Also, codes are boring and relatively algorithmic in the end.
That makes sense. I also don’t want to choose solely based on adrenaline. I like high acuity and don’t rattle easily. In disaster type situations I am very good at polarizing a team. I enjoyed watching the ED docs I scribed for take a terrible situation like an acute MI and managing it. Or the CC doc getting to an actively coding patient and doing their thing.

Idk.
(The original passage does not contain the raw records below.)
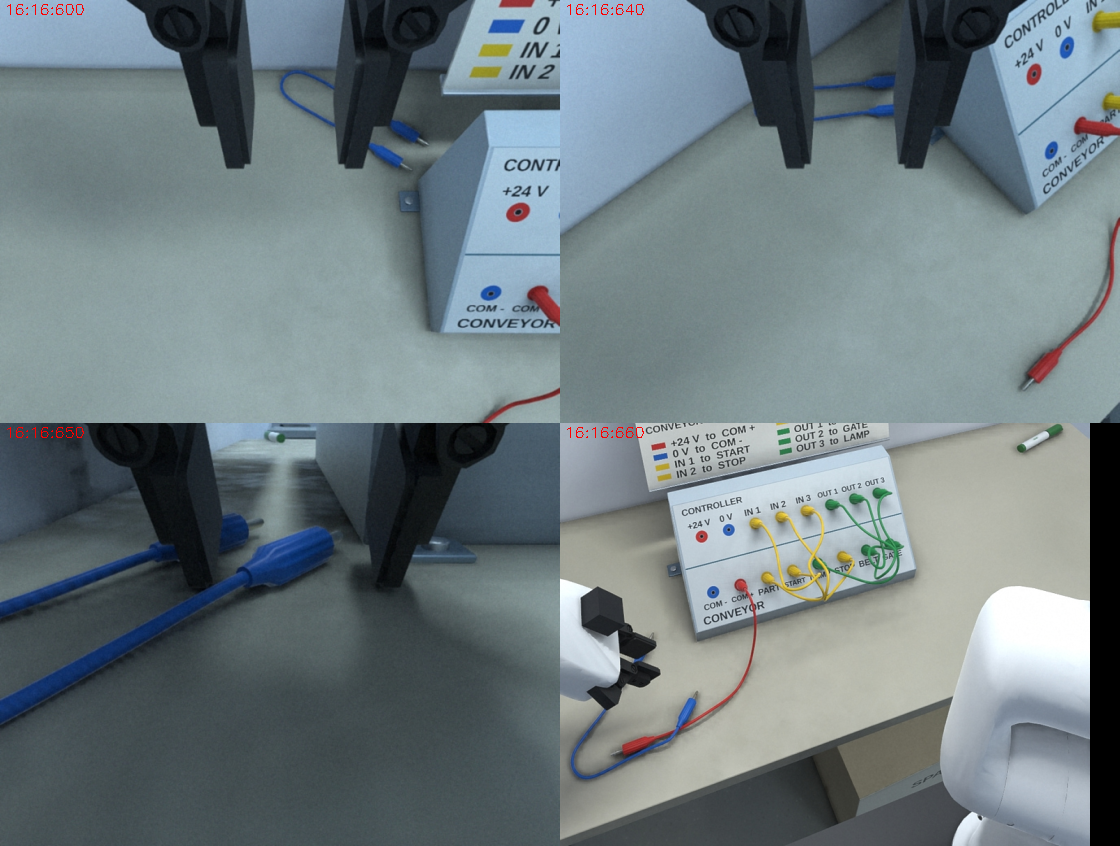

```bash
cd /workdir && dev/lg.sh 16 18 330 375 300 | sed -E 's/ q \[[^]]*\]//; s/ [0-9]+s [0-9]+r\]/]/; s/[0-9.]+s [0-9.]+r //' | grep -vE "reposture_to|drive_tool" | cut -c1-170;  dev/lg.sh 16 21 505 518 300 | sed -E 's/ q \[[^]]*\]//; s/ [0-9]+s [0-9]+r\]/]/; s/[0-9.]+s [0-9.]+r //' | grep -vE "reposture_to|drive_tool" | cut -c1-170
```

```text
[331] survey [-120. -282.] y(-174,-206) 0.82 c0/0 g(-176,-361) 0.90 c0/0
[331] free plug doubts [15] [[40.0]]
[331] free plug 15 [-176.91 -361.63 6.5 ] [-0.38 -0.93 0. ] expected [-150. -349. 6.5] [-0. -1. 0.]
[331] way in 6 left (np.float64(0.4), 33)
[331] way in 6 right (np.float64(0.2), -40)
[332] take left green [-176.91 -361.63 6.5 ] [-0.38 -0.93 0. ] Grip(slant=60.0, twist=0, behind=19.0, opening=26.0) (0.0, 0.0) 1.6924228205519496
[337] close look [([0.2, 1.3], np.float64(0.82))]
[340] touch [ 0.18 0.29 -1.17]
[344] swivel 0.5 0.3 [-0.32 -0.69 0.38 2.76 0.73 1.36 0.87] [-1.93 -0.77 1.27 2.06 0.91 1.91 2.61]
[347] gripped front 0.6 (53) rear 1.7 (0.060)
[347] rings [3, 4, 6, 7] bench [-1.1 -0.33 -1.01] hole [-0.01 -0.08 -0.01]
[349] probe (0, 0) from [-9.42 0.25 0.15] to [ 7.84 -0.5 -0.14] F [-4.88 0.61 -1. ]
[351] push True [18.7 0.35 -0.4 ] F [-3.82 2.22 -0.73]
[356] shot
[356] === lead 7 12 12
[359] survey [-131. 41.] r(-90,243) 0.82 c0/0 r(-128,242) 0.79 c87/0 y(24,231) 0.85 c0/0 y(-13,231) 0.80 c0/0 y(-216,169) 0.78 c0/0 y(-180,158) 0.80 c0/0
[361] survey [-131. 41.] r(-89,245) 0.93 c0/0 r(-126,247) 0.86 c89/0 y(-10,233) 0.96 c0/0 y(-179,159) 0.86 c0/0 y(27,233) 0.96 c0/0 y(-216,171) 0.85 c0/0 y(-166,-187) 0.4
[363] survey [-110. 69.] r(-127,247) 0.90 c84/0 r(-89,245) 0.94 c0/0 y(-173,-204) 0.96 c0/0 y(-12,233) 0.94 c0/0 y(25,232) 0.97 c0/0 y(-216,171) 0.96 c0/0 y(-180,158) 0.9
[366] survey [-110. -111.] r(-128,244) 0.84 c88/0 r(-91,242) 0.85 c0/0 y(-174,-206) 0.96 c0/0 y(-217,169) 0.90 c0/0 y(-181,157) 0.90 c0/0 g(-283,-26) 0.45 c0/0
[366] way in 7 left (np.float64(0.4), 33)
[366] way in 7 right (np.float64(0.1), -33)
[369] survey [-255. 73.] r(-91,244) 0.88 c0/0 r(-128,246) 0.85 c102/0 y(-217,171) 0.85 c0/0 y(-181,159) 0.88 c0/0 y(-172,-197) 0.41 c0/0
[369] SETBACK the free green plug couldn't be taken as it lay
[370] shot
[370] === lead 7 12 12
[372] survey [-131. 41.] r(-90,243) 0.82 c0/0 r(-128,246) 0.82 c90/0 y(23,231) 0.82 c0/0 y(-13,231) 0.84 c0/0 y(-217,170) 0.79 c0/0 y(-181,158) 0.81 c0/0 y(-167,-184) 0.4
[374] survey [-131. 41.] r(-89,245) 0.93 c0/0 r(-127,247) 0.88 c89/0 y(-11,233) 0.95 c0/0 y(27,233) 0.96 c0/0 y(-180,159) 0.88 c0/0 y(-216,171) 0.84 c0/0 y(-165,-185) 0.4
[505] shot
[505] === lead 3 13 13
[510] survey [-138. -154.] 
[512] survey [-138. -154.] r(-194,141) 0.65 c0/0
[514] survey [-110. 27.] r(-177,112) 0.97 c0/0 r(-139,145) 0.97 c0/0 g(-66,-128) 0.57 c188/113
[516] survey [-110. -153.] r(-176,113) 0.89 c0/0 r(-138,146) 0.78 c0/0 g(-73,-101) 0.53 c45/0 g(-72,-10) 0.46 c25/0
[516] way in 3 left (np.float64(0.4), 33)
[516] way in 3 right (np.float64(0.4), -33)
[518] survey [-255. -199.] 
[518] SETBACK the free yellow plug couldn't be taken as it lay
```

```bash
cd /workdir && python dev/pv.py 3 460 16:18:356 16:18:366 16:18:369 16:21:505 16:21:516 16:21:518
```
I definitely want something where I can make an acute difference in peoples lives.
 
As a side note, I think I have to choose 5 specialties to explore. So far I am thinking about doing rotations in PCCM, Interventional Neurology, surgical oncology, interventional pain, maybe interventional radiology. Any other heavily procedural specialties that are not cards/GI
 
Adrenaline chasing does wane as you get older and settle into your career is what I’m told.
Or about halfway through surgery residency lol

All I want a nice day of scheduled gallbags and hernias these days. Big cases on sick patients gets old fast.

OP sounds like you should look into trauma or vascular as surgery fellowships. Trauma has a lot of variety between cases, procedures, and managing ICU patients. Vascular is heavy on crunching endovascular procedures but you also do the big open bypass cases, lots of ways to fix the same problem and you’ll need to decide on the fly which intervention will be best.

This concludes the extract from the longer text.